If I had that kind of influence I'd pay you to write it David...this seems a BIG problem all around.

I feel the same about movies.

No risk, no revolution...it gives me little faith for our future frankly.

9:21 PM  
Chandira said...

Great post!! It really is. I know I say that a lot around here, but you always prove yourself..

I don't think any of us have an original thought, wasn't it Bucky Fuller who almost drowned himself upon realising that? You seem to do pretty well though.

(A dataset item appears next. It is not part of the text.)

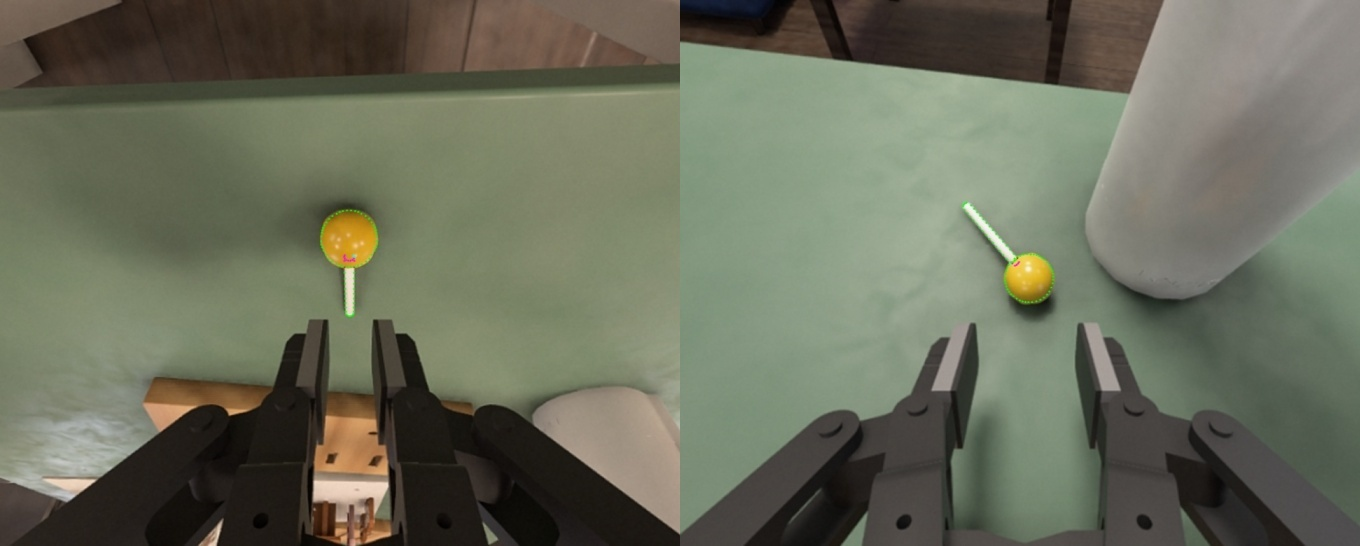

My inspiration comes mostly on the bus in the morning, and a few dreams here and there, or from Adi Da's books a lot too, they always provide a source of things to ponder. Or one of our mutual friends will send me some totally weird-ass messed up YouTube that sets something off.. :-)

9:18 PM  
David said...

Nina - I stand with my statement that writers are thieves. We steal from real lives, steal from the dreamscape, steal from the collective unconscious and steal from each other. Much of our magic is theft. We make Promethean raids, inspirational fire half-inched from the gods. I think stealing has been part of the storyteller’s art since the bicameral mind shift.

However, you are of course right, there is so much more involved as well.

Filmnoir23 – Yes, it does feel like our culture is being closed down just when new technology should be opening it up to a multitude of unheard voices and radical ideas. It is has never been tougher to work as an artist. However, good work keeps getting produced and some amazing stuff gets under the radar and is even taken up by the mainstream. All the small victories need celebration when you are fighting a guerellia war against the forces of market conformity. I am still amazed I got ‘Secrets & Lies’ out through a major publisher, but I have always believed in trying to be a stiletto blade of truth pushed in while the victim thinks they are being entertained.

‘Curtainshop’ - Would you like to email me directly. I always offer a special prize to anyone who spots one of my insane box-within-boxes devices.

11:42 AM  
steve said...

tHERE IS NOTHING NEW UNDER THE SUN AND WHEN THE PLOT GETS BORING, JUST BRING IN THEGUY WITH THE GUN!

nice site, first time here from annelisa's...it was the eyepatch that did me in.